Agentic Coding as the New Attack Surface
One underappreciated cybersecurity implication of GPT-5.5 is the emergence of agentic coding as both an attack surface and a defense tool.
GPT-5.5 achieves 82.7% on Terminal-Bench 2.0 a benchmark for complex, multi-step command-line workflows requiring sustained planning and tool coordination versus GPT-5.4’s 75.1%. It also reaches 73.1% on Expert-SWE, an internal benchmark for long-horizon software engineering tasks with a median estimated human completion time of 20 hours.
These capabilities mean that AI agents deploying GPT-5.5 can now operate autonomously within developer environments for extended periods: committing code, running tests, navigating file systems, and resolving merge conflicts.
For enterprise security teams, this introduces a new class of insider-threat-adjacent risk: AI agents with deep codebase access, operating at machine speed, and capable of bypassing naive sandboxing.
Organizations integrating Codex or similar agentic frameworks into CI/CD pipelines should immediately audit agent permission scopes, enforce least-privilege principles on API keys surfaced to AI agents, and implement behavioral monitoring for unexpected file-system or network activity initiated by AI-driven processes.

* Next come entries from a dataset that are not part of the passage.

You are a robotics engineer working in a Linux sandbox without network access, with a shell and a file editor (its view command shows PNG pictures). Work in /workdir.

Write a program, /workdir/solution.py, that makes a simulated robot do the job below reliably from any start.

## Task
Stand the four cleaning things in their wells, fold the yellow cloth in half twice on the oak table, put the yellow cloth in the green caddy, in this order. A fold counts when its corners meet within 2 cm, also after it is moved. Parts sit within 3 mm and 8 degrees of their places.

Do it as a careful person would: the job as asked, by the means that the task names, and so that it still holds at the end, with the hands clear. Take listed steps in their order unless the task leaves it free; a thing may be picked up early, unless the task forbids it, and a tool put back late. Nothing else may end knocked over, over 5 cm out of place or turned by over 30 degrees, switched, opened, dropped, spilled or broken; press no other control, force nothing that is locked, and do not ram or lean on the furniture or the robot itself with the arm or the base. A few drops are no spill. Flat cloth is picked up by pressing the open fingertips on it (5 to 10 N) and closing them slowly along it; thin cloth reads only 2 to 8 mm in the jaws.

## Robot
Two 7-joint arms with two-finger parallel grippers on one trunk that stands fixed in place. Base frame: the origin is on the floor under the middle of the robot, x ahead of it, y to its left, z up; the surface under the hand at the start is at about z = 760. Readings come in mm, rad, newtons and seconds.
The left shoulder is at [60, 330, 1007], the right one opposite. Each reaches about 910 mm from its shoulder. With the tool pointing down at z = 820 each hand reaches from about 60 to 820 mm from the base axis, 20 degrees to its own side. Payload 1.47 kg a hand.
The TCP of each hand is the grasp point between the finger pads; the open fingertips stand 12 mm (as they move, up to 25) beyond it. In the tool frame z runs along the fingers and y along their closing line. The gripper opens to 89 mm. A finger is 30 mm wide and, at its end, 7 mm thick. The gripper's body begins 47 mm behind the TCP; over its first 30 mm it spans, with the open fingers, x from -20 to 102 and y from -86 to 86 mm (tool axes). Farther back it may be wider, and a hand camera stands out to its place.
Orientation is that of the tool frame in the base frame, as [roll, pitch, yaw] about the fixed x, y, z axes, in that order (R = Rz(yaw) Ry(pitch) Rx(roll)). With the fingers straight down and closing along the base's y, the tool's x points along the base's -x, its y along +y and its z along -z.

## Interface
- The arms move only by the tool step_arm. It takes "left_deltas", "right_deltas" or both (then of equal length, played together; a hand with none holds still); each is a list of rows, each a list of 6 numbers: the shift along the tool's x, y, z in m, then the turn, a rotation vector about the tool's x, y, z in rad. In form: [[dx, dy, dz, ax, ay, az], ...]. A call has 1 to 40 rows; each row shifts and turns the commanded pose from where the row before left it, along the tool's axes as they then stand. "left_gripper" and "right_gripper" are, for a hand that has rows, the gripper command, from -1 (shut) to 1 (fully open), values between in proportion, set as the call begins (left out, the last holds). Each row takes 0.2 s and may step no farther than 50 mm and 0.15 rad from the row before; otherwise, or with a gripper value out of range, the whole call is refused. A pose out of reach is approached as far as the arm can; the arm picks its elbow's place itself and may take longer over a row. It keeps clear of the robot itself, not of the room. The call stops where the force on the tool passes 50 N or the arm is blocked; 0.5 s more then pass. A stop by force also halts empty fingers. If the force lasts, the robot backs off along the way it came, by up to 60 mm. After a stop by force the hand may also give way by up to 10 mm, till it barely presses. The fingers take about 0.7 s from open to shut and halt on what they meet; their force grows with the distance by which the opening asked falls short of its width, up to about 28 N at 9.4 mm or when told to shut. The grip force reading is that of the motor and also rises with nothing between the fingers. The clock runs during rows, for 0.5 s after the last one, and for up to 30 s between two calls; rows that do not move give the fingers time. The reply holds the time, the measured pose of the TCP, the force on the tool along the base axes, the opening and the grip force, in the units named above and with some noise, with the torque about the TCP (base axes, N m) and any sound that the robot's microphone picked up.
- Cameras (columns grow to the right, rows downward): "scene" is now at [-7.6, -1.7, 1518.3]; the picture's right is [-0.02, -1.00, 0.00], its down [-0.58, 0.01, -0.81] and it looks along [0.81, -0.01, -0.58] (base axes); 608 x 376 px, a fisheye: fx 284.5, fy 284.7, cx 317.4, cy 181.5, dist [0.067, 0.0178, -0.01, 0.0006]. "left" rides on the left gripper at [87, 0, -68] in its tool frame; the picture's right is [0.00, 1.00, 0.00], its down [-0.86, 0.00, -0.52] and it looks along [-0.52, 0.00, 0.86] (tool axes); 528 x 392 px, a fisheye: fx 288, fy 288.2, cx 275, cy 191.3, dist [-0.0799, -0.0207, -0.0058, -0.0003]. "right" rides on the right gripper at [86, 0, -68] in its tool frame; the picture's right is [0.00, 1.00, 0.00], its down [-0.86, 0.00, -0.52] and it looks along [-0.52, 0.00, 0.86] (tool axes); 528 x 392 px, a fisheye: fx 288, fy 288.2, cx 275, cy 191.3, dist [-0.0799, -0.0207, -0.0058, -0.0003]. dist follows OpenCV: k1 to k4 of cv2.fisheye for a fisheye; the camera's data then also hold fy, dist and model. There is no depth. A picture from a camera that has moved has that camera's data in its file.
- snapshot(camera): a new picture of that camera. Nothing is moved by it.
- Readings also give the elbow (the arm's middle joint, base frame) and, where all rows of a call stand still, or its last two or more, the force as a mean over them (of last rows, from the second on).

Safety Evaluation Process and Responsible Deployment
OpenAI subjected GPT-5.5 to its full safety and governance pipeline before release: preparedness evaluations, targeted biology and cybersecurity domain testing, internal and external red-teaming across nearly 200 trusted early-access partners, and post-deployment monitoring infrastructure.
The GPT-5.5 system card, updated April 24, 2026, to reflect additional API safeguards, is publicly available and details the specific mitigations applied to cybersecurity and bio/chem workflows. The model is now available in the API at $5 per 1M input tokens and $30 per 1M output tokens, with GPT-5.5 Pro priced at $30/$180 per 1M input/output tokens, respectively.
FAQ
Q1: Is GPT-5.5 capable of creating zero-day exploits autonomously?
No, OpenAI confirms GPT-5.5 is rated “High” but not “Critical” under its Preparedness Framework, meaning it cannot autonomously develop functional zero-days against hardened real-world systems without human intervention.
Q2: How can verified security professionals access GPT-5.5’s advanced cyber capabilities with fewer restrictions?
Verified defenders can apply for the Trusted Access for Cyber program at chatgpt.com/cyber to reduce unnecessary refusals on legitimate defensive work.
Q3: What cybersecurity benchmarks did GPT-5.5 achieve compared to rival models?
GPT-5.5 scored 81.8% on CyberGym and 88.1% on internal CTF challenges, outperforming Claude Opus 4.7 (73.1%) and GPT-5.4 (79.0% / 83.7%) on both.
Q4: What new safeguards did OpenAI deploy with GPT-5.5 to prevent cybersecurity misuse? OpenAI introduced stricter AI classifiers, tighter controls on high-risk cyber requests, protections against repeated misuse, and authenticated access controls validated by external experts.